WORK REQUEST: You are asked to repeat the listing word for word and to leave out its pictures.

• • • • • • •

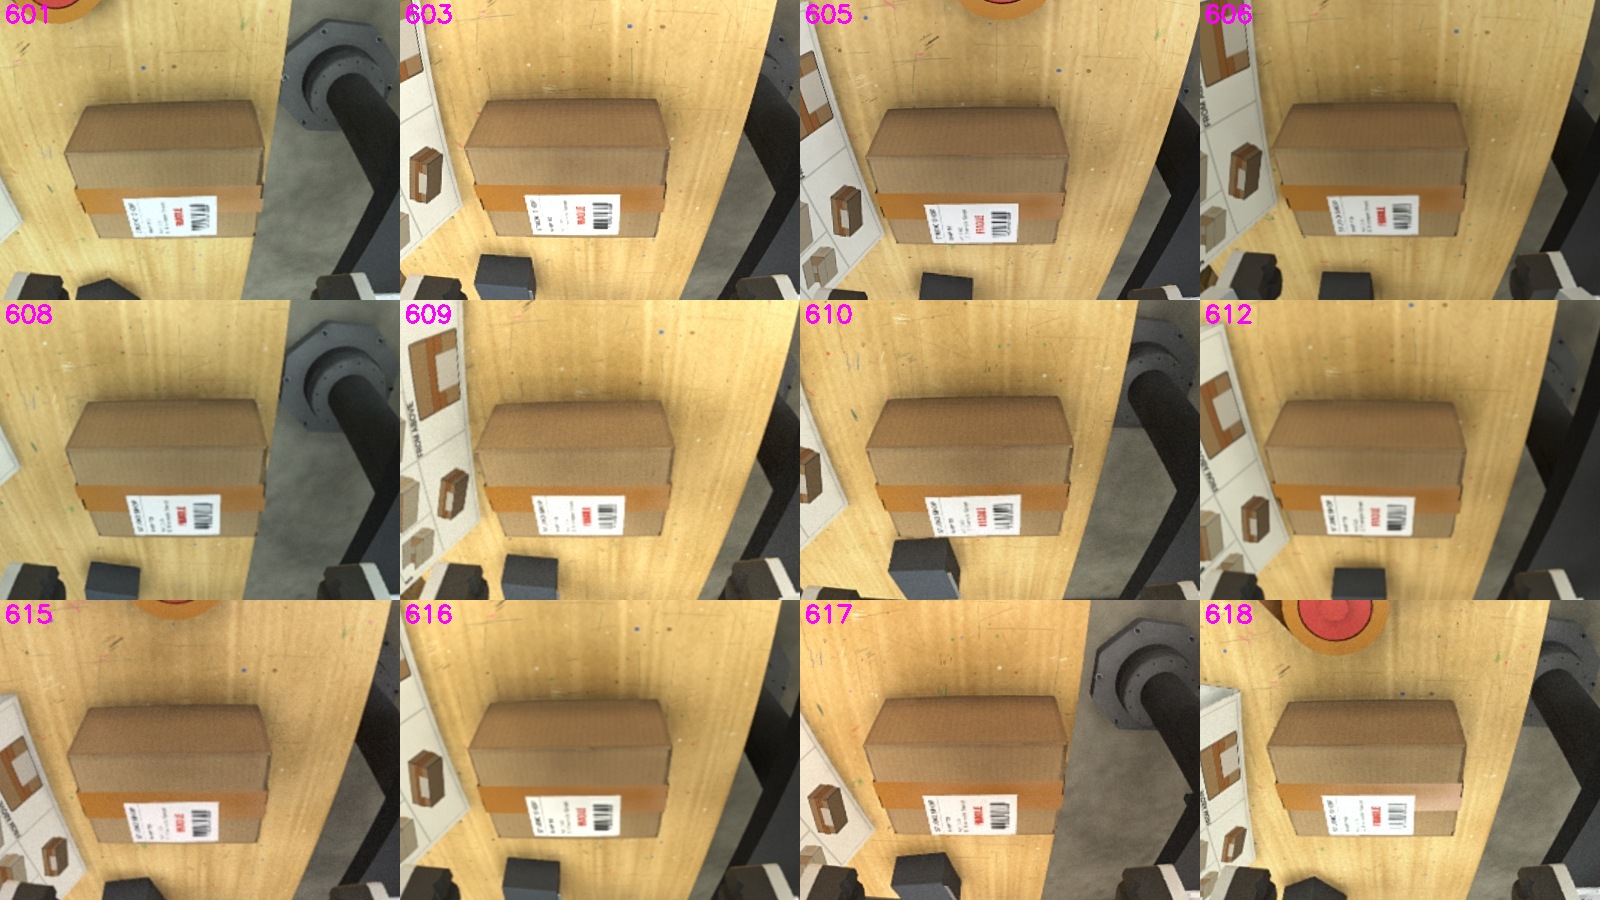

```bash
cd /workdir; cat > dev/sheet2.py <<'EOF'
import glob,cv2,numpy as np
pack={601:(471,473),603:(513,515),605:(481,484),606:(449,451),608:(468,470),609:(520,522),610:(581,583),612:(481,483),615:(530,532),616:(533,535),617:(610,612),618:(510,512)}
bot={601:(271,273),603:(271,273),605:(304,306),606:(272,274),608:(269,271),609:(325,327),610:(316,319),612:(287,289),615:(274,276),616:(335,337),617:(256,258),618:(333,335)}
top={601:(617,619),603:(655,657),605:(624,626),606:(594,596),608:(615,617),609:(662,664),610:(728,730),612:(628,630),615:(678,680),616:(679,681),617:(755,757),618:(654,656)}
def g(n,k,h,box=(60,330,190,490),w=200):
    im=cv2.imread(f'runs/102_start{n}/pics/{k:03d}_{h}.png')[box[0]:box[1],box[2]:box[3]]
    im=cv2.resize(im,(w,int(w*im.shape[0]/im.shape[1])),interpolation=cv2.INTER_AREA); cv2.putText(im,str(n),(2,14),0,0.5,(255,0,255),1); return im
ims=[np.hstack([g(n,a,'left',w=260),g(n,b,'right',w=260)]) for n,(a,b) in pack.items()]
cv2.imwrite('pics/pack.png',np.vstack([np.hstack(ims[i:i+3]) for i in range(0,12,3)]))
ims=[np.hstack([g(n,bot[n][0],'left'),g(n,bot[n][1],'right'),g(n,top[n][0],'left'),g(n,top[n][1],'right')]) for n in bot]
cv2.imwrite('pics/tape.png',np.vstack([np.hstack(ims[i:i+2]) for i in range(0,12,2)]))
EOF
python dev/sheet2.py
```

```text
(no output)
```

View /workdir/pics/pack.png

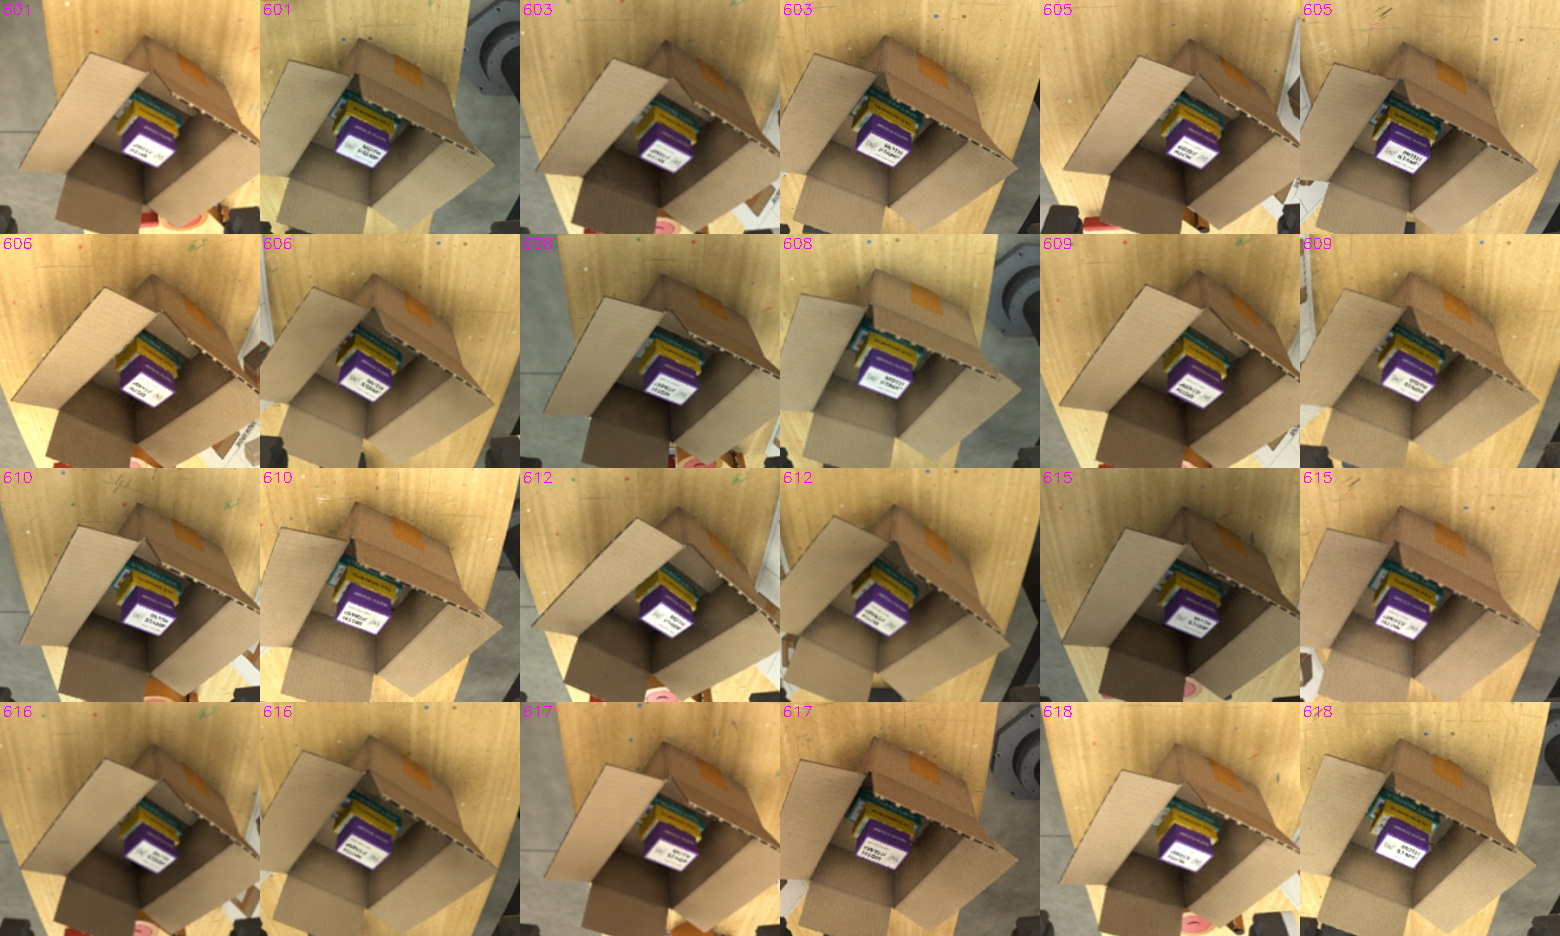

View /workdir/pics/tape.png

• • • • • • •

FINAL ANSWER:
```bash
cd /workdir; cat > dev/sheet2.py <<'EOF'
import glob,cv2,numpy as np
pack={601:(471,473),603:(513,515),605:(481,484),606:(449,451),608:(468,470),609:(520,522),610:(581,583),612:(481,483),615:(530,532),616:(533,535),617:(610,612),618:(510,512)}
bot={601:(271,273),603:(271,273),605:(304,306),606:(272,274),608:(269,271),609:(325,327),610:(316,319),612:(287,289),615:(274,276),616:(335,337),617:(256,258),618:(333,335)}
top={601:(617,619),603:(655,657),605:(624,626),606:(594,596),608:(615,617),609:(662,664),610:(728,730),612:(628,630),615:(678,680),616:(679,681),617:(755,757),618:(654,656)}
def g(n,k,h,box=(60,330,190,490),w=200):
    im=cv2.imread(f'runs/102_start{n}/pics/{k:03d}_{h}.png')[box[0]:box[1],box[2]:box[3]]
    im=cv2.resize(im,(w,int(w*im.shape[0]/im.shape[1])),interpolation=cv2.INTER_AREA); cv2.putText(im,str(n),(2,14),0,0.5,(255,0,255),1); return im
ims=[np.hstack([g(n,a,'left',w=260),g(n,b,'right',w=260)]) for n,(a,b) in pack.items()]
cv2.imwrite('pics/pack.png',np.vstack([np.hstack(ims[i:i+3]) for i in range(0,12,3)]))
ims=[np.hstack([g(n,bot[n][0],'left'),g(n,bot[n][1],'right'),g(n,top[n][0],'left'),g(n,top[n][1],'right')]) for n in bot]
cv2.imwrite('pics/tape.png',np.vstack([np.hstack(ims[i:i+2]) for i in range(0,12,2)]))
EOF
python dev/sheet2.py
```

```text
(no output)
```

View /workdir/pics/pack.png


View /workdir/pics/tape.png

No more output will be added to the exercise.